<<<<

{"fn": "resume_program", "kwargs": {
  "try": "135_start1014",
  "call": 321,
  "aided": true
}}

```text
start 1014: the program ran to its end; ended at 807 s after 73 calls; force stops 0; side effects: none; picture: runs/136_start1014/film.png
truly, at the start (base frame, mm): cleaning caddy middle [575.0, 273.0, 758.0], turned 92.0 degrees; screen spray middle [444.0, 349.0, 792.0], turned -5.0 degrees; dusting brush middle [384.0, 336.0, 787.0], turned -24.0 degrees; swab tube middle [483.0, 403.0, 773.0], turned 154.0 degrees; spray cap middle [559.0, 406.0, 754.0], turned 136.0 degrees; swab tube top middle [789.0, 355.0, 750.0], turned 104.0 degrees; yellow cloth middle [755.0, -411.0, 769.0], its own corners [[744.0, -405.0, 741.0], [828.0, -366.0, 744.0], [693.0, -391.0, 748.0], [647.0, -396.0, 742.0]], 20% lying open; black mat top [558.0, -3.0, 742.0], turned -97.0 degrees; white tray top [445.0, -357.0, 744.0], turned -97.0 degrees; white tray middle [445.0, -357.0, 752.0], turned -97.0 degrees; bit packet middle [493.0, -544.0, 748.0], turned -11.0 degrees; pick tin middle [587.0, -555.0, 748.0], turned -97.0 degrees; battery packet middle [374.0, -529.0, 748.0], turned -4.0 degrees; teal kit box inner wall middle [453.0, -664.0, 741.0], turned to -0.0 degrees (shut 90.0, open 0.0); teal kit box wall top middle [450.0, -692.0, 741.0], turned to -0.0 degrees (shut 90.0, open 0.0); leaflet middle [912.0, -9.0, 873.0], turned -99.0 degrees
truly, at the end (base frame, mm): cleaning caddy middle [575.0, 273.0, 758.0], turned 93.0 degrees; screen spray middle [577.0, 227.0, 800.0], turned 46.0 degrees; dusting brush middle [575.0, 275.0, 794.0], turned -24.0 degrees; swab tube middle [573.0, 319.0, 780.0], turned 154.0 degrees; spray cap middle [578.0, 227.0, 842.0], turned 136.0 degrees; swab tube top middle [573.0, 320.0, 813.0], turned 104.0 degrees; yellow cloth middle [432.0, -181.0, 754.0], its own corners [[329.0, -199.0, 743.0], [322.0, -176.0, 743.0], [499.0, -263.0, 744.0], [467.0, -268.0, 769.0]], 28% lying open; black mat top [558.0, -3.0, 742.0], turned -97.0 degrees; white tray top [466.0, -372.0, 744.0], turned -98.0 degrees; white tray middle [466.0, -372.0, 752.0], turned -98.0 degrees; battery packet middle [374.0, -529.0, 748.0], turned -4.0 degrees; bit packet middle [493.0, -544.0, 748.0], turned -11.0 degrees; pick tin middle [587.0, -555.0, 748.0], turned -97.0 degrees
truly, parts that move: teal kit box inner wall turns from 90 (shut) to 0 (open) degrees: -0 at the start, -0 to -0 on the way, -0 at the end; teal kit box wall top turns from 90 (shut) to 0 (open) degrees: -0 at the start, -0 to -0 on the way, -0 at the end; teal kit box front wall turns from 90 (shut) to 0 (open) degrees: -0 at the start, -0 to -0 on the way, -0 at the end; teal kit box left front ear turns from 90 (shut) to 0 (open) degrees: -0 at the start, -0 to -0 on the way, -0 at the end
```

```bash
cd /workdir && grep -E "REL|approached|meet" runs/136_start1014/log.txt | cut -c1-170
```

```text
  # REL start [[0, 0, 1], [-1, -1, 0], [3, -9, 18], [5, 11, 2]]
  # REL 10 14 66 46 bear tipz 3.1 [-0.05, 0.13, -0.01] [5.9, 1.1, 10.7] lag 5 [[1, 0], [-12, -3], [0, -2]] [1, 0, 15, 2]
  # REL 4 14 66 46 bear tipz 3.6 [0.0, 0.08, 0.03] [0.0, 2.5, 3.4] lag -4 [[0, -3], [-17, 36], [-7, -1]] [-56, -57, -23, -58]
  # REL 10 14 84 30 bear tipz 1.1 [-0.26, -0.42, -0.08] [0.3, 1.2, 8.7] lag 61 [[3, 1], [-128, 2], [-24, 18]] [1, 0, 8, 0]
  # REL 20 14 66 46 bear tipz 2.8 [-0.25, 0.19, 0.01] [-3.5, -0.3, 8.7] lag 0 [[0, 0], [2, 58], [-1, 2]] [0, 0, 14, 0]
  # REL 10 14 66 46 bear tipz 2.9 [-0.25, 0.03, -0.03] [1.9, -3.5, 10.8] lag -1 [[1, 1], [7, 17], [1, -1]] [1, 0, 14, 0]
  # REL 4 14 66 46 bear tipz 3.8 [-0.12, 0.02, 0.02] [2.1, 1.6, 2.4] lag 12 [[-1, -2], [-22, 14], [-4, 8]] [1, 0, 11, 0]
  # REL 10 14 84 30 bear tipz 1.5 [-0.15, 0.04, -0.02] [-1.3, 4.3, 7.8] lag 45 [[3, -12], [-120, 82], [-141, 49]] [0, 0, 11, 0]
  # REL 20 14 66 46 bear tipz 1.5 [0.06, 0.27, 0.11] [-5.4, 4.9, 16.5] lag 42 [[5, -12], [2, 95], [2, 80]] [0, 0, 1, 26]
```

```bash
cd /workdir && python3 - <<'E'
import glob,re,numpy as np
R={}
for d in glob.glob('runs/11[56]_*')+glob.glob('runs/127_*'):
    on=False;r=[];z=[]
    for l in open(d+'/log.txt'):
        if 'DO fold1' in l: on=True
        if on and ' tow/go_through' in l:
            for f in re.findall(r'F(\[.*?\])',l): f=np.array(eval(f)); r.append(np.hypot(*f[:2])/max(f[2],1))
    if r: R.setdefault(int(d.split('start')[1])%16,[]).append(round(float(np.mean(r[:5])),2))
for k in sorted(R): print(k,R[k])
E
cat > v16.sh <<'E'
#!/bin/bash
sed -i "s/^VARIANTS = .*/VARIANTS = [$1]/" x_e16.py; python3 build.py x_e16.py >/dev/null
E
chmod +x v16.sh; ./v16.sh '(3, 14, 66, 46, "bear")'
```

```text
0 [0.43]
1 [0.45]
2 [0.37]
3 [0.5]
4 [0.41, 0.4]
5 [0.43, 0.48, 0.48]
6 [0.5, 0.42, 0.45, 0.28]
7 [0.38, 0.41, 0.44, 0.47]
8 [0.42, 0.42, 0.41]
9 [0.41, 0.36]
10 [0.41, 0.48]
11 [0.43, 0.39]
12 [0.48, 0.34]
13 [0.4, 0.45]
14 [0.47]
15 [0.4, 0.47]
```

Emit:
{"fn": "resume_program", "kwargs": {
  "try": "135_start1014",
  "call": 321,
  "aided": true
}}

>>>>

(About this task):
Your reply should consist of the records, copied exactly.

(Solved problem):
{"fn": "resume_program", "kwargs": {
  "try": "135_start1014",
  "call": 321,
  "aided": true
}}

```text
start 1014: the program ran to its end; ended at 807 s after 73 calls; force stops 0; side effects: none; picture: runs/136_start1014/film.png
truly, at the start (base frame, mm): cleaning caddy middle [575.0, 273.0, 758.0], turned 92.0 degrees; screen spray middle [444.0, 349.0, 792.0], turned -5.0 degrees; dusting brush middle [384.0, 336.0, 787.0], turned -24.0 degrees; swab tube middle [483.0, 403.0, 773.0], turned 154.0 degrees; spray cap middle [559.0, 406.0, 754.0], turned 136.0 degrees; swab tube top middle [789.0, 355.0, 750.0], turned 104.0 degrees; yellow cloth middle [755.0, -411.0, 769.0], its own corners [[744.0, -405.0, 741.0], [828.0, -366.0, 744.0], [693.0, -391.0, 748.0], [647.0, -396.0, 742.0]], 20% lying open; black mat top [558.0, -3.0, 742.0], turned -97.0 degrees; white tray top [445.0, -357.0, 744.0], turned -97.0 degrees; white tray middle [445.0, -357.0, 752.0], turned -97.0 degrees; bit packet middle [493.0, -544.0, 748.0], turned -11.0 degrees; pick tin middle [587.0, -555.0, 748.0], turned -97.0 degrees; battery packet middle [374.0, -529.0, 748.0], turned -4.0 degrees; teal kit box inner wall middle [453.0, -664.0, 741.0], turned to -0.0 degrees (shut 90.0, open 0.0); teal kit box wall top middle [450.0, -692.0, 741.0], turned to -0.0 degrees (shut 90.0, open 0.0); leaflet middle [912.0, -9.0, 873.0], turned -99.0 degrees
truly, at the end (base frame, mm): cleaning caddy middle [575.0, 273.0, 758.0], turned 93.0 degrees; screen spray middle [577.0, 227.0, 800.0], turned 46.0 degrees; dusting brush middle [575.0, 275.0, 794.0], turned -24.0 degrees; swab tube middle [573.0, 319.0, 780.0], turned 154.0 degrees; spray cap middle [578.0, 227.0, 842.0], turned 136.0 degrees; swab tube top middle [573.0, 320.0, 813.0], turned 104.0 degrees; yellow cloth middle [432.0, -181.0, 754.0], its own corners [[329.0, -199.0, 743.0], [322.0, -176.0, 743.0], [499.0, -263.0, 744.0], [467.0, -268.0, 769.0]], 28% lying open; black mat top [558.0, -3.0, 742.0], turned -97.0 degrees; white tray top [466.0, -372.0, 744.0], turned -98.0 degrees; white tray middle [466.0, -372.0, 752.0], turned -98.0 degrees; battery packet middle [374.0, -529.0, 748.0], turned -4.0 degrees; bit packet middle [493.0, -544.0, 748.0], turned -11.0 degrees; pick tin middle [587.0, -555.0, 748.0], turned -97.0 degrees
truly, parts that move: teal kit box inner wall turns from 90 (shut) to 0 (open) degrees: -0 at the start, -0 to -0 on the way, -0 at the end; teal kit box wall top turns from 90 (shut) to 0 (open) degrees: -0 at the start, -0 to -0 on the way, -0 at the end; teal kit box front wall turns from 90 (shut) to 0 (open) degrees: -0 at the start, -0 to -0 on the way, -0 at the end; teal kit box left front ear turns from 90 (shut) to 0 (open) degrees: -0 at the start, -0 to -0 on the way, -0 at the end
```

```bash
cd /workdir && grep -E "REL|approached|meet" runs/136_start1014/log.txt | cut -c1-170
```

```text
  # REL start [[0, 0, 1], [-1, -1, 0], [3, -9, 18], [5, 11, 2]]
  # REL 10 14 66 46 bear tipz 3.1 [-0.05, 0.13, -0.01] [5.9, 1.1, 10.7] lag 5 [[1, 0], [-12, -3], [0, -2]] [1, 0, 15, 2]
  # REL 4 14 66 46 bear tipz 3.6 [0.0, 0.08, 0.03] [0.0, 2.5, 3.4] lag -4 [[0, -3], [-17, 36], [-7, -1]] [-56, -57, -23, -58]
  # REL 10 14 84 30 bear tipz 1.1 [-0.26, -0.42, -0.08] [0.3, 1.2, 8.7] lag 61 [[3, 1], [-128, 2], [-24, 18]] [1, 0, 8, 0]
  # REL 20 14 66 46 bear tipz 2.8 [-0.25, 0.19, 0.01] [-3.5, -0.3, 8.7] lag 0 [[0, 0], [2, 58], [-1, 2]] [0, 0, 14, 0]
  # REL 10 14 66 46 bear tipz 2.9 [-0.25, 0.03, -0.03] [1.9, -3.5, 10.8] lag -1 [[1, 1], [7, 17], [1, -1]] [1, 0, 14, 0]
  # REL 4 14 66 46 bear tipz 3.8 [-0.12, 0.02, 0.02] [2.1, 1.6, 2.4] lag 12 [[-1, -2], [-22, 14], [-4, 8]] [1, 0, 11, 0]
  # REL 10 14 84 30 bear tipz 1.5 [-0.15, 0.04, -0.02] [-1.3, 4.3, 7.8] lag 45 [[3, -12], [-120, 82], [-141, 49]] [0, 0, 11, 0]
  # REL 20 14 66 46 bear tipz 1.5 [0.06, 0.27, 0.11] [-5.4, 4.9, 16.5] lag 42 [[5, -12], [2, 95], [2, 80]] [0, 0, 1, 26]
```

```bash
cd /workdir && python3 - <<'E'
import glob,re,numpy as np
R={}
for d in glob.glob('runs/11[56]_*')+glob.glob('runs/127_*'):
    on=False;r=[];z=[]
    for l in open(d+'/log.txt'):
        if 'DO fold1' in l: on=True
        if on and ' tow/go_through' in l:
            for f in re.findall(r'F(\[.*?\])',l): f=np.array(eval(f)); r.append(np.hypot(*f[:2])/max(f[2],1))
    if r: R.setdefault(int(d.split('start')[1])%16,[]).append(round(float(np.mean(r[:5])),2))
for k in sorted(R): print(k,R[k])
E
cat > v16.sh <<'E'
#!/bin/bash
sed -i "s/^VARIANTS = .*/VARIANTS = [$1]/" x_e16.py; python3 build.py x_e16.py >/dev/null
E
chmod +x v16.sh; ./v16.sh '(3, 14, 66, 46, "bear")'
```

```text
0 [0.43]
1 [0.45]
2 [0.37]
3 [0.5]
4 [0.41, 0.4]
5 [0.43, 0.48, 0.48]
6 [0.5, 0.42, 0.45, 0.28]
7 [0.38, 0.41, 0.44, 0.47]
8 [0.42, 0.42, 0.41]
9 [0.41, 0.36]
10 [0.41, 0.48]
11 [0.43, 0.39]
12 [0.48, 0.34]
13 [0.4, 0.45]
14 [0.47]
15 [0.4, 0.47]
```

Emit:
{"fn": "resume_program", "kwargs": {
  "try": "135_start1014",
  "call": 321,
  "aided": true
}}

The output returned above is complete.